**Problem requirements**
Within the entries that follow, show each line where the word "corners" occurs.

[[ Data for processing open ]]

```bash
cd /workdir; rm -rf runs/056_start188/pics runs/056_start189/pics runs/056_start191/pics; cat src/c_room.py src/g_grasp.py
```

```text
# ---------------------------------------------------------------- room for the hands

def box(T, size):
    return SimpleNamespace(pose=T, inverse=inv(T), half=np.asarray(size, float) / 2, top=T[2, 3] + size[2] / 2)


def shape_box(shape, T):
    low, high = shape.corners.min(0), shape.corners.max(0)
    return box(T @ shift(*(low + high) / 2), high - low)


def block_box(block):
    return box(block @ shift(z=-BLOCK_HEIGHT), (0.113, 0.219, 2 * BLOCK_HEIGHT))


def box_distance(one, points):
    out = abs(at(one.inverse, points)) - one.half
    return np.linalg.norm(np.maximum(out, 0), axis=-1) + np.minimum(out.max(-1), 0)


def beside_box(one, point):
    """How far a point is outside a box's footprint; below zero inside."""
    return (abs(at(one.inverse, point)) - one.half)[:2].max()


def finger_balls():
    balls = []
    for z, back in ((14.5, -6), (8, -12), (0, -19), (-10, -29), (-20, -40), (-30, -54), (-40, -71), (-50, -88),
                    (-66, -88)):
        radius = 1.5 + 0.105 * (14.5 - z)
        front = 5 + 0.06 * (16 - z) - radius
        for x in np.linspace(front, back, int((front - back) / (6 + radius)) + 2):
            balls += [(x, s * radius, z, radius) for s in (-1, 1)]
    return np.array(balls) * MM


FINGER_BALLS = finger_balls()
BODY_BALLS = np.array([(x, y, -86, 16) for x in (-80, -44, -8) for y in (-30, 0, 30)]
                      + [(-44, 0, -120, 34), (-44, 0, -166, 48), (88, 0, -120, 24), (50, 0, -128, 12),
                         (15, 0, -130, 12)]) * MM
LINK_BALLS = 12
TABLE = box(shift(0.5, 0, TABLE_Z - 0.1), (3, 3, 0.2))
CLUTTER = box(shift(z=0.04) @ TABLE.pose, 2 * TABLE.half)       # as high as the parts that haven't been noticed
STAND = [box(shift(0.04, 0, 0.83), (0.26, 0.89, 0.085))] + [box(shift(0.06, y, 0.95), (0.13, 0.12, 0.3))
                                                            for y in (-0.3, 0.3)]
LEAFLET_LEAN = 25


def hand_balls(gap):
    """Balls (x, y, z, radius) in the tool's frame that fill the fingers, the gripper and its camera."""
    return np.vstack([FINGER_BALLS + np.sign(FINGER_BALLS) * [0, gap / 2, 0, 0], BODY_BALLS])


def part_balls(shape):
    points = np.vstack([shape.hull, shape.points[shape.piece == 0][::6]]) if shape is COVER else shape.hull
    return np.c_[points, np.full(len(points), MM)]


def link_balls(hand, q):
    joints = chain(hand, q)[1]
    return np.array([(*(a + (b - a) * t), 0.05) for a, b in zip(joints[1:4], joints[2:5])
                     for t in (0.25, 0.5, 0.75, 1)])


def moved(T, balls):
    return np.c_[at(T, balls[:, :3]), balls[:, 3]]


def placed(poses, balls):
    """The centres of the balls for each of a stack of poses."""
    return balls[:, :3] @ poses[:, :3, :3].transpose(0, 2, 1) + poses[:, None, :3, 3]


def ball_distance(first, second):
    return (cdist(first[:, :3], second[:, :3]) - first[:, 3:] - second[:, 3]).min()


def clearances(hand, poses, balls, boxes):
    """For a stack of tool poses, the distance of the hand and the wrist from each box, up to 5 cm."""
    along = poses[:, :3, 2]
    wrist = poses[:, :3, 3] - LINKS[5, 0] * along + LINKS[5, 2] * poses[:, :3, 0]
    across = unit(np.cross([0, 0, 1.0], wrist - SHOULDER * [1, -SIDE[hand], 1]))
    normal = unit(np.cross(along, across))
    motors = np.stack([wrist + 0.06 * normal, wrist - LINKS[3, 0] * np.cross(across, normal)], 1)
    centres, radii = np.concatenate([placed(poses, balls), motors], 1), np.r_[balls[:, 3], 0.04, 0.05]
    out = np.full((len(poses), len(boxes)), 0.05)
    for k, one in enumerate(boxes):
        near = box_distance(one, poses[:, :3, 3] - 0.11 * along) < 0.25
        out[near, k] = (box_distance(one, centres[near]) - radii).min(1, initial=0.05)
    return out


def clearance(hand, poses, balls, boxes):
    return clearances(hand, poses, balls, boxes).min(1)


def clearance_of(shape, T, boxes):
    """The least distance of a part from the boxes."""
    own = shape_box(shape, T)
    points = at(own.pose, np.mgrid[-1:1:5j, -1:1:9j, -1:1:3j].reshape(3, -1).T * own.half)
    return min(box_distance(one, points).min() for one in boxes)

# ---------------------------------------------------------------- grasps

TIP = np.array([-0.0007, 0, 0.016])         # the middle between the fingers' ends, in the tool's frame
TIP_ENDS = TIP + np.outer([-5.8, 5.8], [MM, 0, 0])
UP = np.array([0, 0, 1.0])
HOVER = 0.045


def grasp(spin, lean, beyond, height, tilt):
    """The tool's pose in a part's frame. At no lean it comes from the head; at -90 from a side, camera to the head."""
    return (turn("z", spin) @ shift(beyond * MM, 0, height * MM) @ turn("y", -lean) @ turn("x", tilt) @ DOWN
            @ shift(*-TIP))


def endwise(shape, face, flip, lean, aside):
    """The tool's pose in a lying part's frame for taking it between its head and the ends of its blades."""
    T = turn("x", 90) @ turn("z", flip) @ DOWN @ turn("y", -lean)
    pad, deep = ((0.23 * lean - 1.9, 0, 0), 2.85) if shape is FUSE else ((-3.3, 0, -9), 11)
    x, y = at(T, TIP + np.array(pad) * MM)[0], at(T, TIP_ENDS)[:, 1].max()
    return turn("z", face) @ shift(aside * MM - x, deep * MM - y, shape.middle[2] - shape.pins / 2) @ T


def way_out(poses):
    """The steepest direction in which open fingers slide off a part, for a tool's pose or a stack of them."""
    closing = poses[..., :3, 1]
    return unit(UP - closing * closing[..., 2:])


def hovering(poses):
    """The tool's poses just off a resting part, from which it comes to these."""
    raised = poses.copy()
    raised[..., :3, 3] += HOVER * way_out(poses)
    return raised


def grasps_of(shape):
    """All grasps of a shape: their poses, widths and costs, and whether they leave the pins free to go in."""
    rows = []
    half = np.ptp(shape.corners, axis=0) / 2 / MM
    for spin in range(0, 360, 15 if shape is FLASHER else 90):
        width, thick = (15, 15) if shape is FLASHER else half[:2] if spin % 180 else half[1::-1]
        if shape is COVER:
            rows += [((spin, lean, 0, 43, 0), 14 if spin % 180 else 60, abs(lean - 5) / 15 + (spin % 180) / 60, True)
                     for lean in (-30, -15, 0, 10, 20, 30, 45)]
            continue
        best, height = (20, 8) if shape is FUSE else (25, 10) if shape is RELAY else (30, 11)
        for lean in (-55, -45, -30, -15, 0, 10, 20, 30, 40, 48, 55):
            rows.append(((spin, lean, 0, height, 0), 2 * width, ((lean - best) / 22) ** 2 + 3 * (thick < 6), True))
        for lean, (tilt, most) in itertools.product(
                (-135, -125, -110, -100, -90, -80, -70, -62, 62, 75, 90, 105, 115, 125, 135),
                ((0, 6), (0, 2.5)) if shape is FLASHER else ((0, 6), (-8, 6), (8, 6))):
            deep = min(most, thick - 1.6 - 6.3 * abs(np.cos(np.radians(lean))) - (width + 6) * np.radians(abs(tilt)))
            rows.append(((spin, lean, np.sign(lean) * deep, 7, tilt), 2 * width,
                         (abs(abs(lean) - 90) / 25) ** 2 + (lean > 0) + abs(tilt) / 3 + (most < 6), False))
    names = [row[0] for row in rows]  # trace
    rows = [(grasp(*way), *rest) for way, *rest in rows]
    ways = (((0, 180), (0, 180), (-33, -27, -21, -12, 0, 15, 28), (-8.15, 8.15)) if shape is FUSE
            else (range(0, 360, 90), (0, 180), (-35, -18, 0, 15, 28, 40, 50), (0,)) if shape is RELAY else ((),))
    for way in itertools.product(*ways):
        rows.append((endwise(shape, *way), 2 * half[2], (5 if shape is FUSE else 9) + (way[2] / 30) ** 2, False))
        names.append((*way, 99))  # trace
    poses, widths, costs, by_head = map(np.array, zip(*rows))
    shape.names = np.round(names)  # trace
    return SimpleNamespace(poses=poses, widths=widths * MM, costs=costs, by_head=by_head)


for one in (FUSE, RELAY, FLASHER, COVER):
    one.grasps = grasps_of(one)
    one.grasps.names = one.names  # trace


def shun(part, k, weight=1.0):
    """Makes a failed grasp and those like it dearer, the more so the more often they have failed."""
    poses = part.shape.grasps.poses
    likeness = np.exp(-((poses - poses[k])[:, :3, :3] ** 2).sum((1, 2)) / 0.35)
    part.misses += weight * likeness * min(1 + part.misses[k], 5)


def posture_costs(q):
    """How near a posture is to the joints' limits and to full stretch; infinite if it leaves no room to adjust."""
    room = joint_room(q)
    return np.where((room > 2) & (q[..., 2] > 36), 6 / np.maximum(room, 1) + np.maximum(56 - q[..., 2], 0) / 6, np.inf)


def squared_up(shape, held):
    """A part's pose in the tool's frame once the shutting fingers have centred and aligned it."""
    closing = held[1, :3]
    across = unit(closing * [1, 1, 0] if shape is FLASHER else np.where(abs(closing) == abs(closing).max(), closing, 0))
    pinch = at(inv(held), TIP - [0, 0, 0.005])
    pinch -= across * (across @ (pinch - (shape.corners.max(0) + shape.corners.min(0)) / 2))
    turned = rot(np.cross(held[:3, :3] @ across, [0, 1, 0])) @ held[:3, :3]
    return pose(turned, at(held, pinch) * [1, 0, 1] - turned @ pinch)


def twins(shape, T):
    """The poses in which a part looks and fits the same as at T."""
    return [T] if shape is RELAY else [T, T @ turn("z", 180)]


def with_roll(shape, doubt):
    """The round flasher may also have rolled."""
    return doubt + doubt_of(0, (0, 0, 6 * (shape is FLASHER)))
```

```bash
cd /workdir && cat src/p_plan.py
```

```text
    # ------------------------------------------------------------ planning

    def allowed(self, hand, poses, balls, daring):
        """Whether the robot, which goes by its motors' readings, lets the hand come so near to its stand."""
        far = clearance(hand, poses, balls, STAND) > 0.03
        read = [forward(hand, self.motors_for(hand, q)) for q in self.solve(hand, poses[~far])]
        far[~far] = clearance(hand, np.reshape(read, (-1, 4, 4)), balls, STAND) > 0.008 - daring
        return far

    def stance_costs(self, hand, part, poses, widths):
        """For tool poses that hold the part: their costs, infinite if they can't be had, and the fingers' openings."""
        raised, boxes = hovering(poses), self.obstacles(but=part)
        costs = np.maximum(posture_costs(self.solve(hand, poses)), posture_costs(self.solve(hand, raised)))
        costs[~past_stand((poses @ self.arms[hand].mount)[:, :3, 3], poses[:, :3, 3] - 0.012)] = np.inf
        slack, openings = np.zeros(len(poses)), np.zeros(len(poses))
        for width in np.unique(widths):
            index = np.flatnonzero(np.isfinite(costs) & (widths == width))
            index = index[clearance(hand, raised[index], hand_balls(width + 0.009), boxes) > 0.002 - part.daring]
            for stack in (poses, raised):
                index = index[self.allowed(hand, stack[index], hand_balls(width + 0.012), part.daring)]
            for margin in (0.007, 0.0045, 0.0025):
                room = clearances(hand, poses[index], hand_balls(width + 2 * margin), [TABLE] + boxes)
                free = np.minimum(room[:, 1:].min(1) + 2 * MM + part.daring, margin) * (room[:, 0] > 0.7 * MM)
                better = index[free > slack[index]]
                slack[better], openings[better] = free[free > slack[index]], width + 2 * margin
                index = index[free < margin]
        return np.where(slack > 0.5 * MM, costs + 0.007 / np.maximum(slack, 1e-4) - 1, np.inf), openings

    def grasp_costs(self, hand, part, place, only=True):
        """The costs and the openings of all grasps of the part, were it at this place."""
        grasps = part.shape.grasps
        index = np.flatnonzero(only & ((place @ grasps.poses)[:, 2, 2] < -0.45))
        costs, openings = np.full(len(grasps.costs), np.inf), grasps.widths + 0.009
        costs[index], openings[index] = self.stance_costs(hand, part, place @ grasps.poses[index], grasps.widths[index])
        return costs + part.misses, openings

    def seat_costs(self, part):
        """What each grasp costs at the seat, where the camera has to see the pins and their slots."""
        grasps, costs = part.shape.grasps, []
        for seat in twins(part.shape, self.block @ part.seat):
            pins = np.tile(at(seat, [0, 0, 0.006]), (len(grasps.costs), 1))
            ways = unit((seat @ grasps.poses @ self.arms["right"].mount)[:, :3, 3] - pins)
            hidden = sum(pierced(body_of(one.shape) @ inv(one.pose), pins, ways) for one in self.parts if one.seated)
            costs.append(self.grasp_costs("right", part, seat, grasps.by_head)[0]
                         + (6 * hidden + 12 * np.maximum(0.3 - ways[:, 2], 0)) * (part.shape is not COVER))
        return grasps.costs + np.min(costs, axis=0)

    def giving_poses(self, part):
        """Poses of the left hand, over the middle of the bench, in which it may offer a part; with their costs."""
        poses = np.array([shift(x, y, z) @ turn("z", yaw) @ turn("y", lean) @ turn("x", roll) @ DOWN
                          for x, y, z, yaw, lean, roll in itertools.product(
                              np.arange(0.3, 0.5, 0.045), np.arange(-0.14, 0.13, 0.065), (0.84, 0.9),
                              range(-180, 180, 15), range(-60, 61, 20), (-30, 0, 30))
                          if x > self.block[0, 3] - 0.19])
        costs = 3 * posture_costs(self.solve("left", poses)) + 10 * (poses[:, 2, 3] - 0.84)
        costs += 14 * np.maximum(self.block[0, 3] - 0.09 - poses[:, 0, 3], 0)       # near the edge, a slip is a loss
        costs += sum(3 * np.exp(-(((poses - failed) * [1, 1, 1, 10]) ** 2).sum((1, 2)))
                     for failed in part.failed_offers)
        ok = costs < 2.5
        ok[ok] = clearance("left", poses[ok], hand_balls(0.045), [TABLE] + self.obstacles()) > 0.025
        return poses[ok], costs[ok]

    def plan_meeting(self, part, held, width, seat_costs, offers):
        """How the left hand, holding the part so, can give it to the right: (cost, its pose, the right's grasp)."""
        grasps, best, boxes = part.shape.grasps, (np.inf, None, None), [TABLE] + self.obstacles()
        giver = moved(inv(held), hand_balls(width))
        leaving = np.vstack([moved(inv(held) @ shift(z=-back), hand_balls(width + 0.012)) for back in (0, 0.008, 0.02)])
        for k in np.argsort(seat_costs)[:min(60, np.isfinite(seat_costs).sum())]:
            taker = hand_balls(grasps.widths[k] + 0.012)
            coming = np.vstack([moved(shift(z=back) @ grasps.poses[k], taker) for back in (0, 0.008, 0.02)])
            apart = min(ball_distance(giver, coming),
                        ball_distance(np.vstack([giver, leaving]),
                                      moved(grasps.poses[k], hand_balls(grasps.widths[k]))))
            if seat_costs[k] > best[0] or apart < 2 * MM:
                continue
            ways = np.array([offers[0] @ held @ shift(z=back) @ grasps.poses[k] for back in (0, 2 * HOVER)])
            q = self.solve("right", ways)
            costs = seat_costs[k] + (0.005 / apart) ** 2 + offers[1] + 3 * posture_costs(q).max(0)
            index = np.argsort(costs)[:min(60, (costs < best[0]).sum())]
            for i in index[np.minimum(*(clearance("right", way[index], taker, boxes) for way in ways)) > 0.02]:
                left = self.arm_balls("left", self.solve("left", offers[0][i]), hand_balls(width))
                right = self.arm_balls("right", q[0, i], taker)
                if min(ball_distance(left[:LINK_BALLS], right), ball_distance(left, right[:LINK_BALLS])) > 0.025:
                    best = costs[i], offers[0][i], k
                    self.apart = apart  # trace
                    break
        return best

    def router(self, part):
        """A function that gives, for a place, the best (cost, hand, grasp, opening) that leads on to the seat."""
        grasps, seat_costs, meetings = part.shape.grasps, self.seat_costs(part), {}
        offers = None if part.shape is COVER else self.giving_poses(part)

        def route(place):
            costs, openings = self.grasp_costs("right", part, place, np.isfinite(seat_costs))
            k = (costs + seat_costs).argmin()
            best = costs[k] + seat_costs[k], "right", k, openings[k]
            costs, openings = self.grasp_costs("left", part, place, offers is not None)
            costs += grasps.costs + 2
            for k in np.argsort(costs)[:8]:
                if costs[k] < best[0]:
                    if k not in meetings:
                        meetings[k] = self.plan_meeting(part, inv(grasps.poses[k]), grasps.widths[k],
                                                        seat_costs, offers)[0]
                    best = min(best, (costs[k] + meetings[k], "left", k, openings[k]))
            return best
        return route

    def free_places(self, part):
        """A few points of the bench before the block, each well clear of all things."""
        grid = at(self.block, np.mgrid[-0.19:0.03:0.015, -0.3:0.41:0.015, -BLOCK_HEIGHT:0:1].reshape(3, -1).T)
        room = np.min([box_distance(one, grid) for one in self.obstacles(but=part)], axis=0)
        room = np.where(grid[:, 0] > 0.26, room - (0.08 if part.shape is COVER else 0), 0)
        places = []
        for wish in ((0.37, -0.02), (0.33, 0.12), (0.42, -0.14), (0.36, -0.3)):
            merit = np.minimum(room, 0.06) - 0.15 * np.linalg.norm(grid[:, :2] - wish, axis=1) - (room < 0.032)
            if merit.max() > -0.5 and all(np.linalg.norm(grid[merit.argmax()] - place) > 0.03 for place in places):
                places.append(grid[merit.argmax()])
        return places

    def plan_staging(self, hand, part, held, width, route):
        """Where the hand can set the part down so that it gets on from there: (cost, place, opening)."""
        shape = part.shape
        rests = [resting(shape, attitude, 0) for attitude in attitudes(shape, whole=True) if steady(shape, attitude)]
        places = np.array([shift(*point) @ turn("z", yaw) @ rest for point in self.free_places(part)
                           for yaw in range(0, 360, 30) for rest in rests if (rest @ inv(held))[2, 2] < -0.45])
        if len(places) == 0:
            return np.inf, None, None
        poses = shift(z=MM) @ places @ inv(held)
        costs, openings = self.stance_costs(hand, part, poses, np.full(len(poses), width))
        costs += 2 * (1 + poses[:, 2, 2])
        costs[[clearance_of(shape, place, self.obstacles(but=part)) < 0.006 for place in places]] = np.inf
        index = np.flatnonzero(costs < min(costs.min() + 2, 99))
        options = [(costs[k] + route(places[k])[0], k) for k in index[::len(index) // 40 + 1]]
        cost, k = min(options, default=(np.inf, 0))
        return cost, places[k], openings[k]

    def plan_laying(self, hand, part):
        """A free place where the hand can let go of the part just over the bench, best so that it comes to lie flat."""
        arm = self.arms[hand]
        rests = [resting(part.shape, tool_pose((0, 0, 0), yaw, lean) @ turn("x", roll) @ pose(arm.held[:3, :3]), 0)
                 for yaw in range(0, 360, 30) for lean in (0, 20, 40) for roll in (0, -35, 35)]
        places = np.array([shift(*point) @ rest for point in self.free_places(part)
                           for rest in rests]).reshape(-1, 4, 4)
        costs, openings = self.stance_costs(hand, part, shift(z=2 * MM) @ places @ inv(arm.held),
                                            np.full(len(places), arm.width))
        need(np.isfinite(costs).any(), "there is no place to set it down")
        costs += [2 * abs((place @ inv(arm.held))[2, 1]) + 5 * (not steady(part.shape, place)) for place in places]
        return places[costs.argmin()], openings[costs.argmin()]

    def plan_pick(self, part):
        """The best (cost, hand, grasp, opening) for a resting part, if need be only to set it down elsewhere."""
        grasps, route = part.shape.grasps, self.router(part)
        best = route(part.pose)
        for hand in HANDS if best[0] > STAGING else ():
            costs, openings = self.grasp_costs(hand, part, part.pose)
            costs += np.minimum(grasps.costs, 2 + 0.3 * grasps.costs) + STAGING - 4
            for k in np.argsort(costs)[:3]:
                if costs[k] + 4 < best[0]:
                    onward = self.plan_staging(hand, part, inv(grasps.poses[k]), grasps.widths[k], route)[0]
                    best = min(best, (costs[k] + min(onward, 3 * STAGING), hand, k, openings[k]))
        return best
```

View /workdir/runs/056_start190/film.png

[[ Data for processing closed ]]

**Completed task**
    low, high = shape.corners.min(0), shape.corners.max(0)
    half = np.ptp(shape.corners, axis=0) / 2 / MM
    pinch -= across * (across @ (pinch - (shape.corners.max(0) + shape.corners.min(0)) / 2))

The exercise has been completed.